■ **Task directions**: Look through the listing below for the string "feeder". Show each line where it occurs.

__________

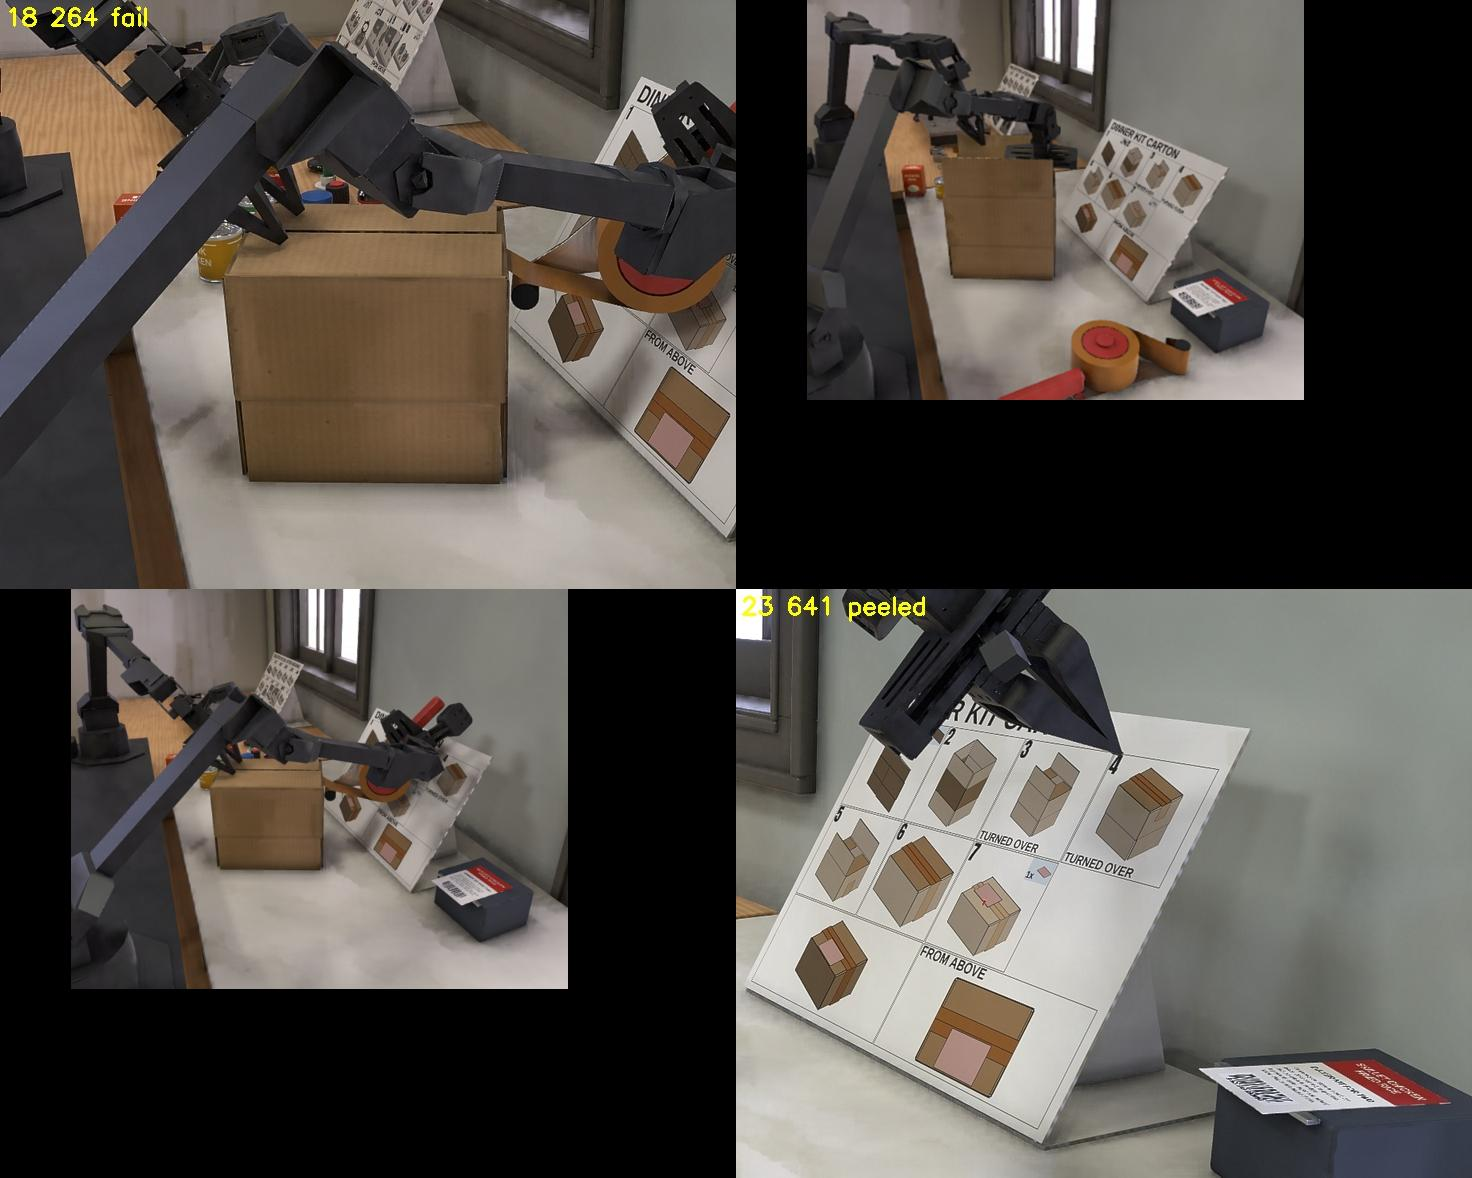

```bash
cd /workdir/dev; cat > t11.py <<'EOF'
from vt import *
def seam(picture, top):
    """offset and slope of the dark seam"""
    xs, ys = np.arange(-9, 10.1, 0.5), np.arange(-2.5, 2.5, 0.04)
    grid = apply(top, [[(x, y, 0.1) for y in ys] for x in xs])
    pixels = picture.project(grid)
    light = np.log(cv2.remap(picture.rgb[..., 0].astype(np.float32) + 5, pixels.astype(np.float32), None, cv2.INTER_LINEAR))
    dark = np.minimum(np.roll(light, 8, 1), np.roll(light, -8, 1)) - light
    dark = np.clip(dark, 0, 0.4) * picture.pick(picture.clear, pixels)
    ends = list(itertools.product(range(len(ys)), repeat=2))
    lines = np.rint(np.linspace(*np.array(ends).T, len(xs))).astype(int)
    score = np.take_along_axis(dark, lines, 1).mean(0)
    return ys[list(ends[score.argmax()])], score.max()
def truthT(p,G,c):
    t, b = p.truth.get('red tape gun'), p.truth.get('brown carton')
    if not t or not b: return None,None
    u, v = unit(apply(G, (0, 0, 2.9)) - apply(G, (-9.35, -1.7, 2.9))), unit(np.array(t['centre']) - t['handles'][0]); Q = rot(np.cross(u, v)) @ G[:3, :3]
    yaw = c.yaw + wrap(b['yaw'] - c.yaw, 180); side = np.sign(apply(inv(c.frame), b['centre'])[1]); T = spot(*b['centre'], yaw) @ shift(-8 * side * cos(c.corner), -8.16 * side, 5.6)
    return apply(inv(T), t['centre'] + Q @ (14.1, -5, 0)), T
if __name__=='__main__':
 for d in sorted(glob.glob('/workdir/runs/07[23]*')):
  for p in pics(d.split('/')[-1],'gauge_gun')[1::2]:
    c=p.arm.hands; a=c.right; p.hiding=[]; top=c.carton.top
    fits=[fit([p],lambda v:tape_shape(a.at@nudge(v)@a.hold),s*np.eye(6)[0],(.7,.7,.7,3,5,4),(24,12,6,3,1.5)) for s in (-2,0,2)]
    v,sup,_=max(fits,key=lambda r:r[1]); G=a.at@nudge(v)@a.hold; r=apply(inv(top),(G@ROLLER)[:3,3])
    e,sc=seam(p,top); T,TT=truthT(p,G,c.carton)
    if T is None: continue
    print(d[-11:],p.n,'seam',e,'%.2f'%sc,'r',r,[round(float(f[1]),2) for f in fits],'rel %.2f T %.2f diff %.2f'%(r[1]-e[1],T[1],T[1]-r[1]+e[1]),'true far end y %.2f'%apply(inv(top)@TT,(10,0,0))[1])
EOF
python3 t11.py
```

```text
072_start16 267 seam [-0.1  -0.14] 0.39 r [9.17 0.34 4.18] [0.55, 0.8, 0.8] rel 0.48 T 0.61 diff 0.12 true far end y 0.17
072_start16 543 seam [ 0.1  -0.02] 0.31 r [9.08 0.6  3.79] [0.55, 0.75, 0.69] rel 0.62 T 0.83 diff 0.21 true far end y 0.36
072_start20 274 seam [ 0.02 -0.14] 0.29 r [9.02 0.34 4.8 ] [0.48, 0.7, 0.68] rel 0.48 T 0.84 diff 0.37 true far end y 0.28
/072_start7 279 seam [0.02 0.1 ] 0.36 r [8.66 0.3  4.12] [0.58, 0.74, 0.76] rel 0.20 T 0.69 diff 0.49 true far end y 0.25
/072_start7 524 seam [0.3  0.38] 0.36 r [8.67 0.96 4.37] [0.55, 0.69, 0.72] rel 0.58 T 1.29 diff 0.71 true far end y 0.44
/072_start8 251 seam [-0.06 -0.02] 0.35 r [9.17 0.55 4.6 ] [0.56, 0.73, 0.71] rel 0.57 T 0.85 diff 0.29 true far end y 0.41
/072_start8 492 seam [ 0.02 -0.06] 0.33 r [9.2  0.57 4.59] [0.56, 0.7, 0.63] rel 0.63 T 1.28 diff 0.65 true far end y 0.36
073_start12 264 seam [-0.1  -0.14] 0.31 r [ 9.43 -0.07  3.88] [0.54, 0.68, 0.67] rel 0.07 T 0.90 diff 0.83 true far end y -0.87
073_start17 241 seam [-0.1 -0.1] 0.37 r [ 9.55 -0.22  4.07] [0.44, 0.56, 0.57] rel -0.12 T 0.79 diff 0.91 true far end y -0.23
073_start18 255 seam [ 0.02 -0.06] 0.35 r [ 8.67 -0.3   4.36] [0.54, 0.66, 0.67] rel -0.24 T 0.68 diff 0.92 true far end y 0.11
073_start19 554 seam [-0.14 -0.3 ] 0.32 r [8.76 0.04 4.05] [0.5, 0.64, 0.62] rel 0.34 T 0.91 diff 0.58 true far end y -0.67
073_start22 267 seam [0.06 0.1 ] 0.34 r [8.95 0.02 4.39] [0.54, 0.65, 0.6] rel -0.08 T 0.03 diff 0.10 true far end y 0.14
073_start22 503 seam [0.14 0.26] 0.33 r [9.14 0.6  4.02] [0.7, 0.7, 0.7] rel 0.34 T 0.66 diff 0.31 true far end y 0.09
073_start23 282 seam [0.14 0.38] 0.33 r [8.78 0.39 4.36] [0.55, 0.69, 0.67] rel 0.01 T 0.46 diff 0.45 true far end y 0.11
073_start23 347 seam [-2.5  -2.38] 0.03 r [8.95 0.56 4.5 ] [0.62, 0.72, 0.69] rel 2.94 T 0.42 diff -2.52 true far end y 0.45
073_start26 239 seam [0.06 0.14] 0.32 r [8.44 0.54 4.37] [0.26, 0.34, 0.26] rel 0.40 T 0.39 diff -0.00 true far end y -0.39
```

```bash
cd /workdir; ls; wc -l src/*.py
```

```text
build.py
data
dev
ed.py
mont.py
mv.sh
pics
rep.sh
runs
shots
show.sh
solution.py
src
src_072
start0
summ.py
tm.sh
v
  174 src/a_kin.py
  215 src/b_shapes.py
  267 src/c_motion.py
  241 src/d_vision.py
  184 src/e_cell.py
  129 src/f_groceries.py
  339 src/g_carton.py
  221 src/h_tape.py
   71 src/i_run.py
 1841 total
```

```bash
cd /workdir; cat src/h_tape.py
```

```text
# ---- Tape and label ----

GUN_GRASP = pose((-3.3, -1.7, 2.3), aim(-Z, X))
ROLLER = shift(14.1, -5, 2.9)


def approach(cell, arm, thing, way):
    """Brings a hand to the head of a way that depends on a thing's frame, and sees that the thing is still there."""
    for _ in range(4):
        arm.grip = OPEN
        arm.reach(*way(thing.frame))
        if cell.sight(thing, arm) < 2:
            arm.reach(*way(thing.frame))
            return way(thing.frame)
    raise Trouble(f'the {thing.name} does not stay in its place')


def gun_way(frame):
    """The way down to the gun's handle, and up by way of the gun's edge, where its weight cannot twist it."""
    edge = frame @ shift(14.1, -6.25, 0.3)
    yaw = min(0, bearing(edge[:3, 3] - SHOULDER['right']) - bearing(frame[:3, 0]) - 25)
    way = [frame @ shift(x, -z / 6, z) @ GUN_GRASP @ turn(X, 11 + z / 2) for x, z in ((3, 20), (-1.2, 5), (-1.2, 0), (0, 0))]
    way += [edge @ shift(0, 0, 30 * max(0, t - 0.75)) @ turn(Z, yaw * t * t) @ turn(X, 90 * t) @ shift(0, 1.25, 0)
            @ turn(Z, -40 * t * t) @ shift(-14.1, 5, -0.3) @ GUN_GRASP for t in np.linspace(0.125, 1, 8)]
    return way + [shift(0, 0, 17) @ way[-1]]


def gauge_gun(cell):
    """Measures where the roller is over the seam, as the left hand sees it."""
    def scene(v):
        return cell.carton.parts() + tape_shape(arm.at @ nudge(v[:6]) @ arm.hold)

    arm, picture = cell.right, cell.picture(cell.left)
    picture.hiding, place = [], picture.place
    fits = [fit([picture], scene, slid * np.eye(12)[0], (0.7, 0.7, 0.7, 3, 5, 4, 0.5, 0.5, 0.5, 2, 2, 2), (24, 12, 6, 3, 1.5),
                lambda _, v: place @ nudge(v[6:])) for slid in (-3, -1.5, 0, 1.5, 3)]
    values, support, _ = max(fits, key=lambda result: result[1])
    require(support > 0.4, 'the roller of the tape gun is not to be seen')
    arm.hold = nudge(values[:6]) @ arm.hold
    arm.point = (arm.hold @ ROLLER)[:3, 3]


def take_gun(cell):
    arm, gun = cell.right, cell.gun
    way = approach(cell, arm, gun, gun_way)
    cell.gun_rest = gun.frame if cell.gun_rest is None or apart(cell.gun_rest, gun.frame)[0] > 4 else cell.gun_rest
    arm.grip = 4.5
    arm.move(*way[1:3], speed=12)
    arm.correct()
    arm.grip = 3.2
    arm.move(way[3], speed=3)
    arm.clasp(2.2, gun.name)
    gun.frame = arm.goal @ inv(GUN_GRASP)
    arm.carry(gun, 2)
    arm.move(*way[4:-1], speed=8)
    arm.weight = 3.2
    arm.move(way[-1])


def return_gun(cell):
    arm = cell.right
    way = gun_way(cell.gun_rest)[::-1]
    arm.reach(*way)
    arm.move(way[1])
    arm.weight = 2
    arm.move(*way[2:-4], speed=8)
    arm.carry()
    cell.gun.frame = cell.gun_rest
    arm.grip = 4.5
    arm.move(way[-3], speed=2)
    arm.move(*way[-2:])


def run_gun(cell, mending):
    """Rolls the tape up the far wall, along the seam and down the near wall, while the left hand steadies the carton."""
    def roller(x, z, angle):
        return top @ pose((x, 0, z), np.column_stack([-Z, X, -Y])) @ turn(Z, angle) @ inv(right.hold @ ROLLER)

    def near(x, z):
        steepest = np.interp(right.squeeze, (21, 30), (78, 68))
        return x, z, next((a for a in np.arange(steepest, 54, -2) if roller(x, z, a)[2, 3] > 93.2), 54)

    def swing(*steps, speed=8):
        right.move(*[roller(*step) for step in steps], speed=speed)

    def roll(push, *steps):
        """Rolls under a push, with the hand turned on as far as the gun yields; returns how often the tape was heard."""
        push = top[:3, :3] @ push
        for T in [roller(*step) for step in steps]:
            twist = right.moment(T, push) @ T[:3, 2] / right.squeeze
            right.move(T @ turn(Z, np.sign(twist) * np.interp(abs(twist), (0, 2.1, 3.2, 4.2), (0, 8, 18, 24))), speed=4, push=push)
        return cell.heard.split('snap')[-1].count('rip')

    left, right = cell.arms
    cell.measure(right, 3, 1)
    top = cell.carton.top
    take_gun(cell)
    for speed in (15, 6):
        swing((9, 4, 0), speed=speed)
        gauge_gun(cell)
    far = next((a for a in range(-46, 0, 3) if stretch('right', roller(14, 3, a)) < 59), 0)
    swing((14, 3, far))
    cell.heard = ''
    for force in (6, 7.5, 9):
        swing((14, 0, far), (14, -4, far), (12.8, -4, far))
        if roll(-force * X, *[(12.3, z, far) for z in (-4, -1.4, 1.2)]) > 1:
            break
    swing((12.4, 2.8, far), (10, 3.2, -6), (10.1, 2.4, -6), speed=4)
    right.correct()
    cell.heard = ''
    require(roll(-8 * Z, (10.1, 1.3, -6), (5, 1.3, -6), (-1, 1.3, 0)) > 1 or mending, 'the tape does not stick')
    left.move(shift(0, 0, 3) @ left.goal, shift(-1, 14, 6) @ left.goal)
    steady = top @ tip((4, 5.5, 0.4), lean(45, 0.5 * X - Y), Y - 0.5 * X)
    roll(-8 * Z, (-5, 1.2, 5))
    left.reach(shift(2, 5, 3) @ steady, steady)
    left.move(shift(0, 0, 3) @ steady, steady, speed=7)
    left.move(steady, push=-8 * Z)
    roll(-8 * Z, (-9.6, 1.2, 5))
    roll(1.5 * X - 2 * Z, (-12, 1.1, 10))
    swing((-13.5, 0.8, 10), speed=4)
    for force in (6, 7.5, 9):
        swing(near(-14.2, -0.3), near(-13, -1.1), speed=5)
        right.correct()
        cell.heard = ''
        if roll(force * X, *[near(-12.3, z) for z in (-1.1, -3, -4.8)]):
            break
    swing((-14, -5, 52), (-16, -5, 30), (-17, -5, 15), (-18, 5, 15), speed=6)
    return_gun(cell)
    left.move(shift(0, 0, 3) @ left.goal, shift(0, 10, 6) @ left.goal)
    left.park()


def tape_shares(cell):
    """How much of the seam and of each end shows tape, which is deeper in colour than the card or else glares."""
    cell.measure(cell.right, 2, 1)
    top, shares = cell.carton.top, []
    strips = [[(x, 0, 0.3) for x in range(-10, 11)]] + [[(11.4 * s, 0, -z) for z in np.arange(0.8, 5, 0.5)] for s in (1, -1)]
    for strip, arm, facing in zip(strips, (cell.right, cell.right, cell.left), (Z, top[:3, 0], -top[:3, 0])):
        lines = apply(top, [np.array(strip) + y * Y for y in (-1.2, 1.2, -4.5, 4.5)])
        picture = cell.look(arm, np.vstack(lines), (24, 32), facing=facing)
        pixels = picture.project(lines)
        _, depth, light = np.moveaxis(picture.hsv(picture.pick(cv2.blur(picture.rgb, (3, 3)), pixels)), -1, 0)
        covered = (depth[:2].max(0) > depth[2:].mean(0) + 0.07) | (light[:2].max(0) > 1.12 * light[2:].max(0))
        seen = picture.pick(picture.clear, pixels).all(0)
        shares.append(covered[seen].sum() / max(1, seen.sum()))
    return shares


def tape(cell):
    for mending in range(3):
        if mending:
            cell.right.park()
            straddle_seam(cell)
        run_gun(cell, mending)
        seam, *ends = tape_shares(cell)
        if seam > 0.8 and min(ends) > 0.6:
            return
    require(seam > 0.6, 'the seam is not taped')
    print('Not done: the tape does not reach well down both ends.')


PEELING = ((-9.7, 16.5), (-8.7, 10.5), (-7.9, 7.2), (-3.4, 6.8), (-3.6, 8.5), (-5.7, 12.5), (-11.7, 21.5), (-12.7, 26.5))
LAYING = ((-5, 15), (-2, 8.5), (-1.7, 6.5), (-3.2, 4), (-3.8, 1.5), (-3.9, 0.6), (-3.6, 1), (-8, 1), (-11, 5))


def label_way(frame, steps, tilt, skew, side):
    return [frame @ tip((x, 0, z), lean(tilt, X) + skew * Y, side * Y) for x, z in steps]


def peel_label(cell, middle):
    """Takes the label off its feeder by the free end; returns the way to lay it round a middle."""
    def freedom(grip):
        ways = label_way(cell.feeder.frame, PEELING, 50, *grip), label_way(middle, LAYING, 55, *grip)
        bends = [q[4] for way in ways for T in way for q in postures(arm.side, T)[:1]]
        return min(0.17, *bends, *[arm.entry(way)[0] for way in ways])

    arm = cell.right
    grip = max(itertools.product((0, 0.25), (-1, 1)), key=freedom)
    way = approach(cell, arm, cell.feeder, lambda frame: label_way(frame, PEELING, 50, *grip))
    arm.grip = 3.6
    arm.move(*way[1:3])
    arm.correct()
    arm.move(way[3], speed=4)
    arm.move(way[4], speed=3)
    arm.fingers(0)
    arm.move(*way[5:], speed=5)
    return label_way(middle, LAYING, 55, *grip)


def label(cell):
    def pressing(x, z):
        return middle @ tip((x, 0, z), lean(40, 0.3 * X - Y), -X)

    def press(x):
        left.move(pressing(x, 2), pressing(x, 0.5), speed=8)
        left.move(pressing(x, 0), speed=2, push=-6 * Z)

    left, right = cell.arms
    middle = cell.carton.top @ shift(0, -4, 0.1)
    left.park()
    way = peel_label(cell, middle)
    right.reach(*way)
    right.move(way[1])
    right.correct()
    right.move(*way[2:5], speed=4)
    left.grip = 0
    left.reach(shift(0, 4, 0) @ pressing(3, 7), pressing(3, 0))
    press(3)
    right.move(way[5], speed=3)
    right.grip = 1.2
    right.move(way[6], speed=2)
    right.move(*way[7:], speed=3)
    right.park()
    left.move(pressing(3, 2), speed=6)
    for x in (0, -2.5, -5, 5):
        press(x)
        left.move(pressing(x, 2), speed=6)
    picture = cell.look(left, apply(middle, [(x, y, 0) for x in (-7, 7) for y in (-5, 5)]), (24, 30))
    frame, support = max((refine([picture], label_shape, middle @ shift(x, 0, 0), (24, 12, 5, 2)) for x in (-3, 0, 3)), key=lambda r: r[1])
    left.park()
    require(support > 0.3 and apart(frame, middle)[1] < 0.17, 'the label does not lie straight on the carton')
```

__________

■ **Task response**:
    """Takes the label off its feeder by the free end; returns the way to lay it round a middle."""
        ways = label_way(cell.feeder.frame, PEELING, 50, *grip), label_way(middle, LAYING, 55, *grip)
    way = approach(cell, arm, cell.feeder, lambda frame: label_way(frame, PEELING, 50, *grip))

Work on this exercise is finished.